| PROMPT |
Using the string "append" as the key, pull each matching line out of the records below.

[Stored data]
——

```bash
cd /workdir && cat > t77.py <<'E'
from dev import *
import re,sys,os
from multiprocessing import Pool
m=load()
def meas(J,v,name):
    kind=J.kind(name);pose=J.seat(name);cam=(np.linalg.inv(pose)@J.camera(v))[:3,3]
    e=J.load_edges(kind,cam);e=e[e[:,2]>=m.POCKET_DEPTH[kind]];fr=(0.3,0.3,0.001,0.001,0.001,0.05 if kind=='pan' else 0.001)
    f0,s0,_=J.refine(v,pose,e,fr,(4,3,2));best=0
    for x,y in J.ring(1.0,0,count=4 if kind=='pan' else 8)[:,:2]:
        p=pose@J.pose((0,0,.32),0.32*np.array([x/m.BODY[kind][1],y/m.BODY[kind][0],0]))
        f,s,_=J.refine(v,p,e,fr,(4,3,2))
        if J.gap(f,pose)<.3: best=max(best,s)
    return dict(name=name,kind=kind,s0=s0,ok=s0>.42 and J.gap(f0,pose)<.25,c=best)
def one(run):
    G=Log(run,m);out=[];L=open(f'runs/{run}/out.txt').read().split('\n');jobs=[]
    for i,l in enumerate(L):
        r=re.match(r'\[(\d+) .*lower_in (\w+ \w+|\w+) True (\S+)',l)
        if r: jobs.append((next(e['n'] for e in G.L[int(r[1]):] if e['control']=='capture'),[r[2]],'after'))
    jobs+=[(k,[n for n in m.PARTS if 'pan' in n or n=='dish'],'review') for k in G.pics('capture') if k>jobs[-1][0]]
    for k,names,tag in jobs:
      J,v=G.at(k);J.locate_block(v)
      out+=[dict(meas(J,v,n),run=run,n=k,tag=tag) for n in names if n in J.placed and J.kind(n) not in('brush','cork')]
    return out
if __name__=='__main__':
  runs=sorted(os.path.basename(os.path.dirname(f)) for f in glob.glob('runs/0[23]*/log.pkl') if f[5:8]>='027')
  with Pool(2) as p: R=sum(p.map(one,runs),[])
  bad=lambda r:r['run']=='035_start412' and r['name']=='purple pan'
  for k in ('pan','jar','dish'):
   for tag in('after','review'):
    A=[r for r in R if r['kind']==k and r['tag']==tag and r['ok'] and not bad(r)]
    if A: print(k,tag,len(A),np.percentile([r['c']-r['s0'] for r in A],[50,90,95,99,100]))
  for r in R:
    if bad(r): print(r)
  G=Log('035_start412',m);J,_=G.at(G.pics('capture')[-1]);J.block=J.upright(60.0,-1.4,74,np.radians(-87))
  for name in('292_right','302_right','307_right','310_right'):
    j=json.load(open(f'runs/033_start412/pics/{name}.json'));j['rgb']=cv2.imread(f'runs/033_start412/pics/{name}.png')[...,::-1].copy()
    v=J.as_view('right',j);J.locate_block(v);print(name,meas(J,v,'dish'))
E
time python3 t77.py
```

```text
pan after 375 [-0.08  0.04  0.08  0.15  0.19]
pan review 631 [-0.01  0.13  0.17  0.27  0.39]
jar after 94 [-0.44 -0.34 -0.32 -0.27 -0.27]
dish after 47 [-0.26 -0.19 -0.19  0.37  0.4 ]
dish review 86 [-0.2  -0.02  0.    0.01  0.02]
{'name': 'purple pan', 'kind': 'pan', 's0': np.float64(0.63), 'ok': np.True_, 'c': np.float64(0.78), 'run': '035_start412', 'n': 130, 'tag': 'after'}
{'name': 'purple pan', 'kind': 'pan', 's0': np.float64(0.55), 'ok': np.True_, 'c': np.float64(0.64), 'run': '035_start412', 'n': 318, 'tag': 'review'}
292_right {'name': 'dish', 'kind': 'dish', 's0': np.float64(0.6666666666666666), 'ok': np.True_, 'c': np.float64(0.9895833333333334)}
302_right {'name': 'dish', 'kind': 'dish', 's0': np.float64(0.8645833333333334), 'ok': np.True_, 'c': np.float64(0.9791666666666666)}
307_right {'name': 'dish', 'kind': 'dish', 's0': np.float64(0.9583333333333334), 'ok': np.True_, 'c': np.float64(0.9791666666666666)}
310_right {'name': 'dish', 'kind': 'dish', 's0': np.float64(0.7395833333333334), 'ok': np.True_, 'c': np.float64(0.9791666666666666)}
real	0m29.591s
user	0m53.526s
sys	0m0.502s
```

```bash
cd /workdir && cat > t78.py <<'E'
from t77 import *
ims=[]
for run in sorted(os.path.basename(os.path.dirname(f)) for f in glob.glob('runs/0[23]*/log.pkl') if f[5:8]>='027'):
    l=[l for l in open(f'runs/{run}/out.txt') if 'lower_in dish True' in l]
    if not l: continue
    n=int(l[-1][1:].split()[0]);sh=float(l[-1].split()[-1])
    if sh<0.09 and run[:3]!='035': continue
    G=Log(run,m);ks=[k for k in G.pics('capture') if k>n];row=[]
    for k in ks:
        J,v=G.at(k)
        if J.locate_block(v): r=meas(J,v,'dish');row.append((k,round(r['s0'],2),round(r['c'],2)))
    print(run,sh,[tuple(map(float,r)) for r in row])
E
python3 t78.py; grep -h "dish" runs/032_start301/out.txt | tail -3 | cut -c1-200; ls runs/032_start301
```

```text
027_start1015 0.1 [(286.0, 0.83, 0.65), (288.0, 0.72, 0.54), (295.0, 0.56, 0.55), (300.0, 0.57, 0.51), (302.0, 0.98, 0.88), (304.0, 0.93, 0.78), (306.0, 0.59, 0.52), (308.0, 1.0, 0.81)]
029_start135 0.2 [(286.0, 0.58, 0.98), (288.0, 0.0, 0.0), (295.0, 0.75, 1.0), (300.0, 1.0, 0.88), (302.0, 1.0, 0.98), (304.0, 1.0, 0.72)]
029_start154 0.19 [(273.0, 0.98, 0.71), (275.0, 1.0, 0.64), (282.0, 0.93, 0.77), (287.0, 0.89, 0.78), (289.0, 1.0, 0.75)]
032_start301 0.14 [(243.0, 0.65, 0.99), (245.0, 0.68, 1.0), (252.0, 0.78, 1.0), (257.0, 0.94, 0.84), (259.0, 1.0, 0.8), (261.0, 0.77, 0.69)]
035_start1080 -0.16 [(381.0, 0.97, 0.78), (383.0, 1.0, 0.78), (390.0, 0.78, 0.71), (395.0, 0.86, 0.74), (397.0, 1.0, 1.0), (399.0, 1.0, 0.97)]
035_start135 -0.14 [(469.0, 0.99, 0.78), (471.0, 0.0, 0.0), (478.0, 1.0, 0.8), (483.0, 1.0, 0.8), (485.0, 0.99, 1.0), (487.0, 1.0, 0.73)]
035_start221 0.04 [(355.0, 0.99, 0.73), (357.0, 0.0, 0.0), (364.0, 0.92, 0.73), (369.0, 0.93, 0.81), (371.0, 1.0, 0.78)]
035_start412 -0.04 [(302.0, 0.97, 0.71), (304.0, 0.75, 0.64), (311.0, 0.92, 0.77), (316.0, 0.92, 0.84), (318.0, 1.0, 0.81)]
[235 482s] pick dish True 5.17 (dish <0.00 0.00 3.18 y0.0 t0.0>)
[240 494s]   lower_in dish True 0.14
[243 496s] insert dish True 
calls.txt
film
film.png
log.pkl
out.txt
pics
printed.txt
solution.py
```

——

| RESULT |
        if r: jobs.append((next(e['n'] for e in G.L[int(r[1]):] if e['control']=='capture'),[r[2]],'after'))
        if J.locate_block(v): r=meas(J,v,'dish');row.append((k,round(r['s0'],2),round(r['c'],2)))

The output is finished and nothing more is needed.